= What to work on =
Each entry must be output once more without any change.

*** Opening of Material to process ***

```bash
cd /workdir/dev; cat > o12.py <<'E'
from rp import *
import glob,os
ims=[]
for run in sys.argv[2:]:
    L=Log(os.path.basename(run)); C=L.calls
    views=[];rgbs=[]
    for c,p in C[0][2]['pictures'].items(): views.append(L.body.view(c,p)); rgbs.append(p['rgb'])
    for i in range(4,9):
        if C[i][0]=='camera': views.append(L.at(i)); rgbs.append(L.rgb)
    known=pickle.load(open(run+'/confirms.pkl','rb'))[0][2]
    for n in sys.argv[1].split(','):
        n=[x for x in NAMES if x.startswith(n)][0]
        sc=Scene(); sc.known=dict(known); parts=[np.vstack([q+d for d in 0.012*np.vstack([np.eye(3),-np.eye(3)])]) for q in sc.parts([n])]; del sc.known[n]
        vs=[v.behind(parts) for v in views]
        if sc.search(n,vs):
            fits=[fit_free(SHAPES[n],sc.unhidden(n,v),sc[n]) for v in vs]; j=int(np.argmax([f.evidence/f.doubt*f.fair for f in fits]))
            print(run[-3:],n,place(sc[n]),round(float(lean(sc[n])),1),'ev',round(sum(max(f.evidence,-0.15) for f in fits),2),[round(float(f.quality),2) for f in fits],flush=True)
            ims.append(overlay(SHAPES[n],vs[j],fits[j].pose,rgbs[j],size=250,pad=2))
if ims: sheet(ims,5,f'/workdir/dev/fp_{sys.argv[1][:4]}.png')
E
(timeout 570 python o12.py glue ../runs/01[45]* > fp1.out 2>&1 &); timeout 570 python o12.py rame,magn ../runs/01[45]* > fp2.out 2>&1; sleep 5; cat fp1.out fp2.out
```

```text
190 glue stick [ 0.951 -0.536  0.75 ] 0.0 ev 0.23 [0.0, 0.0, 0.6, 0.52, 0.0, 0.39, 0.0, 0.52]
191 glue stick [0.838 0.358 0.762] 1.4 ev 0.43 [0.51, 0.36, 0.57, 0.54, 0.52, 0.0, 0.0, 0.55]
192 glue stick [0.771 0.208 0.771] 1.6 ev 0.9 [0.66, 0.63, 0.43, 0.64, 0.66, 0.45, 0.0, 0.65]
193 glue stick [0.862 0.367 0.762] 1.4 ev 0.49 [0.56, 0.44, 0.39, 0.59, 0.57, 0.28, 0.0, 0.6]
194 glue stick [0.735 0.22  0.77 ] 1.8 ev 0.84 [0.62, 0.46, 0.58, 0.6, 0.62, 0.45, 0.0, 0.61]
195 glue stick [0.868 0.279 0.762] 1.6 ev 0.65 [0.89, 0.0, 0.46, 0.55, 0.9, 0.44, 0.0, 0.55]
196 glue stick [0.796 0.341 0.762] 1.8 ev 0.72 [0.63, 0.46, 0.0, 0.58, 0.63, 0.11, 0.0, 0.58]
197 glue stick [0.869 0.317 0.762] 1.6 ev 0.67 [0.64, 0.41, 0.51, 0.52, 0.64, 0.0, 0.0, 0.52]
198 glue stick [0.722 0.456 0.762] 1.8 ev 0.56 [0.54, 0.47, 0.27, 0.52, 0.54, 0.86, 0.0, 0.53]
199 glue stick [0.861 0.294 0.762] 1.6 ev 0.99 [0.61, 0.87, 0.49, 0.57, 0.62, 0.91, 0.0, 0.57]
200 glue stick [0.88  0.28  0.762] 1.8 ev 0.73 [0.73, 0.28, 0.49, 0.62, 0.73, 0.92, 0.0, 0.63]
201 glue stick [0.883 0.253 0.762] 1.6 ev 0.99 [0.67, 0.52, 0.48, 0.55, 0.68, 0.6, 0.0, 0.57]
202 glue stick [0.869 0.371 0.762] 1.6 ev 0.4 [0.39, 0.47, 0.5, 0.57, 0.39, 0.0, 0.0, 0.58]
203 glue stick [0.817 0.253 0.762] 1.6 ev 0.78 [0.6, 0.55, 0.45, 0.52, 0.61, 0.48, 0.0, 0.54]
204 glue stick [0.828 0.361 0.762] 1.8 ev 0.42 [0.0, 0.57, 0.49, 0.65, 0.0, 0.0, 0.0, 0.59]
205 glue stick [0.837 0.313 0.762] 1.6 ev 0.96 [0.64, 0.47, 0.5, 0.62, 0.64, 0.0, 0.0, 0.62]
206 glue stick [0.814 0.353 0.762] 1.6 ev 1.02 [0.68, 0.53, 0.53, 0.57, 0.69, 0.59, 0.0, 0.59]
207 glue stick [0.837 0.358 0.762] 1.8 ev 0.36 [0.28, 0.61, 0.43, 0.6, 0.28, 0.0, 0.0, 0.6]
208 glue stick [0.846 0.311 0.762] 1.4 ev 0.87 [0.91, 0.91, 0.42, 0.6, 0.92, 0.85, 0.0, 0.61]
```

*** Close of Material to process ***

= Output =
```bash
cd /workdir/dev; cat > o12.py <<'E'
from rp import *
import glob,os
ims=[]
for run in sys.argv[2:]:
    L=Log(os.path.basename(run)); C=L.calls
    views=[];rgbs=[]
    for c,p in C[0][2]['pictures'].items(): views.append(L.body.view(c,p)); rgbs.append(p['rgb'])
    for i in range(4,9):
        if C[i][0]=='camera': views.append(L.at(i)); rgbs.append(L.rgb)
    known=pickle.load(open(run+'/confirms.pkl','rb'))[0][2]
    for n in sys.argv[1].split(','):
        n=[x for x in NAMES if x.startswith(n)][0]
        sc=Scene(); sc.known=dict(known); parts=[np.vstack([q+d for d in 0.012*np.vstack([np.eye(3),-np.eye(3)])]) for q in sc.parts([n])]; del sc.known[n]
        vs=[v.behind(parts) for v in views]
        if sc.search(n,vs):
            fits=[fit_free(SHAPES[n],sc.unhidden(n,v),sc[n]) for v in vs]; j=int(np.argmax([f.evidence/f.doubt*f.fair for f in fits]))
            print(run[-3:],n,place(sc[n]),round(float(lean(sc[n])),1),'ev',round(sum(max(f.evidence,-0.15) for f in fits),2),[round(float(f.quality),2) for f in fits],flush=True)
            ims.append(overlay(SHAPES[n],vs[j],fits[j].pose,rgbs[j],size=250,pad=2))
if ims: sheet(ims,5,f'/workdir/dev/fp_{sys.argv[1][:4]}.png')
E
(timeout 570 python o12.py glue ../runs/01[45]* > fp1.out 2>&1 &); timeout 570 python o12.py rame,magn ../runs/01[45]* > fp2.out 2>&1; sleep 5; cat fp1.out fp2.out
```

```text
190 glue stick [ 0.951 -0.536  0.75 ] 0.0 ev 0.23 [0.0, 0.0, 0.6, 0.52, 0.0, 0.39, 0.0, 0.52]
191 glue stick [0.838 0.358 0.762] 1.4 ev 0.43 [0.51, 0.36, 0.57, 0.54, 0.52, 0.0, 0.0, 0.55]
192 glue stick [0.771 0.208 0.771] 1.6 ev 0.9 [0.66, 0.63, 0.43, 0.64, 0.66, 0.45, 0.0, 0.65]
193 glue stick [0.862 0.367 0.762] 1.4 ev 0.49 [0.56, 0.44, 0.39, 0.59, 0.57, 0.28, 0.0, 0.6]
194 glue stick [0.735 0.22  0.77 ] 1.8 ev 0.84 [0.62, 0.46, 0.58, 0.6, 0.62, 0.45, 0.0, 0.61]
195 glue stick [0.868 0.279 0.762] 1.6 ev 0.65 [0.89, 0.0, 0.46, 0.55, 0.9, 0.44, 0.0, 0.55]
196 glue stick [0.796 0.341 0.762] 1.8 ev 0.72 [0.63, 0.46, 0.0, 0.58, 0.63, 0.11, 0.0, 0.58]
197 glue stick [0.869 0.317 0.762] 1.6 ev 0.67 [0.64, 0.41, 0.51, 0.52, 0.64, 0.0, 0.0, 0.52]
198 glue stick [0.722 0.456 0.762] 1.8 ev 0.56 [0.54, 0.47, 0.27, 0.52, 0.54, 0.86, 0.0, 0.53]
199 glue stick [0.861 0.294 0.762] 1.6 ev 0.99 [0.61, 0.87, 0.49, 0.57, 0.62, 0.91, 0.0, 0.57]
200 glue stick [0.88  0.28  0.762] 1.8 ev 0.73 [0.73, 0.28, 0.49, 0.62, 0.73, 0.92, 0.0, 0.63]
201 glue stick [0.883 0.253 0.762] 1.6 ev 0.99 [0.67, 0.52, 0.48, 0.55, 0.68, 0.6, 0.0, 0.57]
202 glue stick [0.869 0.371 0.762] 1.6 ev 0.4 [0.39, 0.47, 0.5, 0.57, 0.39, 0.0, 0.0, 0.58]
203 glue stick [0.817 0.253 0.762] 1.6 ev 0.78 [0.6, 0.55, 0.45, 0.52, 0.61, 0.48, 0.0, 0.54]
204 glue stick [0.828 0.361 0.762] 1.8 ev 0.42 [0.0, 0.57, 0.49, 0.65, 0.0, 0.0, 0.0, 0.59]
205 glue stick [0.837 0.313 0.762] 1.6 ev 0.96 [0.64, 0.47, 0.5, 0.62, 0.64, 0.0, 0.0, 0.62]
206 glue stick [0.814 0.353 0.762] 1.6 ev 1.02 [0.68, 0.53, 0.53, 0.57, 0.69, 0.59, 0.0, 0.59]
207 glue stick [0.837 0.358 0.762] 1.8 ev 0.36 [0.28, 0.61, 0.43, 0.6, 0.28, 0.0, 0.0, 0.6]
208 glue stick [0.846 0.311 0.762] 1.4 ev 0.87 [0.91, 0.91, 0.42, 0.6, 0.92, 0.85, 0.0, 0.61]
```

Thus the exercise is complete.